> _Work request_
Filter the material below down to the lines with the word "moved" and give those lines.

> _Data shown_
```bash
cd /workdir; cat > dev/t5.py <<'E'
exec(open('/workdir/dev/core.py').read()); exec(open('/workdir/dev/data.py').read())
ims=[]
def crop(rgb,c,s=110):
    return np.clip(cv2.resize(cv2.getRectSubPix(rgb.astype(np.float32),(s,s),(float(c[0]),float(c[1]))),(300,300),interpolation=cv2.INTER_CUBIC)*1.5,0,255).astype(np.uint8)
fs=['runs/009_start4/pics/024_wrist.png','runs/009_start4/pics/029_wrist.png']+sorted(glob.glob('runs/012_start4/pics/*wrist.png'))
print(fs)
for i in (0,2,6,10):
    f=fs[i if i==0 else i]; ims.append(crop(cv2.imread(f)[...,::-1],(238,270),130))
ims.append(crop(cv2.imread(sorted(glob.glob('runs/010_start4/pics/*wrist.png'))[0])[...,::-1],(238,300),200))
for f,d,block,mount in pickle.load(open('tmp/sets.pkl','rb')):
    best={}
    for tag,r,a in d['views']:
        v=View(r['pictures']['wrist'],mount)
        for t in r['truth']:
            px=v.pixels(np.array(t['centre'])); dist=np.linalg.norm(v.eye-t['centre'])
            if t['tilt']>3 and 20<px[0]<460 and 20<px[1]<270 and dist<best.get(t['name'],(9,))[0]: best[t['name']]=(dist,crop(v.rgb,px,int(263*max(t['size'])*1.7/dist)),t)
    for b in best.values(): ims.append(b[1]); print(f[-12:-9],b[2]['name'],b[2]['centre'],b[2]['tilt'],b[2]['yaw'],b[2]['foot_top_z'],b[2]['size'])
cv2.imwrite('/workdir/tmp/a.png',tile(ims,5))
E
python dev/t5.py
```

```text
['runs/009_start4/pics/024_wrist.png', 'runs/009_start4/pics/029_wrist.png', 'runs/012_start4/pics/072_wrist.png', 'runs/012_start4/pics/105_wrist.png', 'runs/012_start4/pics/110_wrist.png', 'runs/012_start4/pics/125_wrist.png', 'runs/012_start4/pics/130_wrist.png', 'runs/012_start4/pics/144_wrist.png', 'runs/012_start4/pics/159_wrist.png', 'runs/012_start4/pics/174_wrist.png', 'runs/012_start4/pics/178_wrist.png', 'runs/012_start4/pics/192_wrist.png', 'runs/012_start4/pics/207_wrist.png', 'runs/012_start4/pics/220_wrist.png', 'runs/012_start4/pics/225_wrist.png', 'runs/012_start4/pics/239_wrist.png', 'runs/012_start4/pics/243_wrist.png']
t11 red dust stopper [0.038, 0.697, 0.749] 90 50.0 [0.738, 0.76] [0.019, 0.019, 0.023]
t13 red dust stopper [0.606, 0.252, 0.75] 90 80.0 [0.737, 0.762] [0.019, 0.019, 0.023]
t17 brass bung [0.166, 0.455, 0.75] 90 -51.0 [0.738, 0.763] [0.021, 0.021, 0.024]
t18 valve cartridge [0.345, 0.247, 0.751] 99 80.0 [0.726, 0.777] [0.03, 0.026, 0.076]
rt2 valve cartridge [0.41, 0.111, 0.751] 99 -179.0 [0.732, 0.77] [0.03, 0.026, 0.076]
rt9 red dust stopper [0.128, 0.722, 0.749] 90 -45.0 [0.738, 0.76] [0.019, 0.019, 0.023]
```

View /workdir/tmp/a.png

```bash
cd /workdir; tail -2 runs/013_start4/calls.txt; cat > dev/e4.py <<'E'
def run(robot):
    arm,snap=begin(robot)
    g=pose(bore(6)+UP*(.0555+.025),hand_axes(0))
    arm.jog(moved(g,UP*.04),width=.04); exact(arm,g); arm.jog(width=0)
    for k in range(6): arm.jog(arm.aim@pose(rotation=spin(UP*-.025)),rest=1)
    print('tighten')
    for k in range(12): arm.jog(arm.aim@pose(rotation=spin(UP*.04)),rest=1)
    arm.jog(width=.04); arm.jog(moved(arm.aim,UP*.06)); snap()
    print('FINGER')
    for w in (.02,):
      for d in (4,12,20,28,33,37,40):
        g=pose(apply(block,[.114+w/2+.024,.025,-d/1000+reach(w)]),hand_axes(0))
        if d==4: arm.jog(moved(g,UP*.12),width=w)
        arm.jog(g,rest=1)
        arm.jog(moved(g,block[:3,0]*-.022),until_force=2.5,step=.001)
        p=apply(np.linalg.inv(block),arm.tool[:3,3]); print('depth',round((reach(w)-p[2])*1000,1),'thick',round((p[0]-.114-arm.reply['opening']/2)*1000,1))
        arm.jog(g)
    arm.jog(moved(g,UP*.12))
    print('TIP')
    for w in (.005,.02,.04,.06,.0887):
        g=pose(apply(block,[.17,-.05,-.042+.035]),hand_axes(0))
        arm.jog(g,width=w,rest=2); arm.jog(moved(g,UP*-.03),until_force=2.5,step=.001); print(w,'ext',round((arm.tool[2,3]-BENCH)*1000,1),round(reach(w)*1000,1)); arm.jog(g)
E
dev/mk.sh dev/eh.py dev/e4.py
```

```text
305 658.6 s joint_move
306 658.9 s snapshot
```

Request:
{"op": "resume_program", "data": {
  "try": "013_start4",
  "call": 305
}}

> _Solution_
    arm.jog(moved(g,UP*.04),width=.04); exact(arm,g); arm.jog(width=0)
    arm.jog(width=.04); arm.jog(moved(arm.aim,UP*.06)); snap()
        if d==4: arm.jog(moved(g,UP*.12),width=w)
        arm.jog(moved(g,block[:3,0]*-.022),until_force=2.5,step=.001)
    arm.jog(moved(g,UP*.12))
        arm.jog(g,width=w,rest=2); arm.jog(moved(g,UP*-.03),until_force=2.5,step=.001); print(w,'ext',round((arm.tool[2,3]-BENCH)*1000,1),round(reach(w)*1000,1)); arm.jog(g)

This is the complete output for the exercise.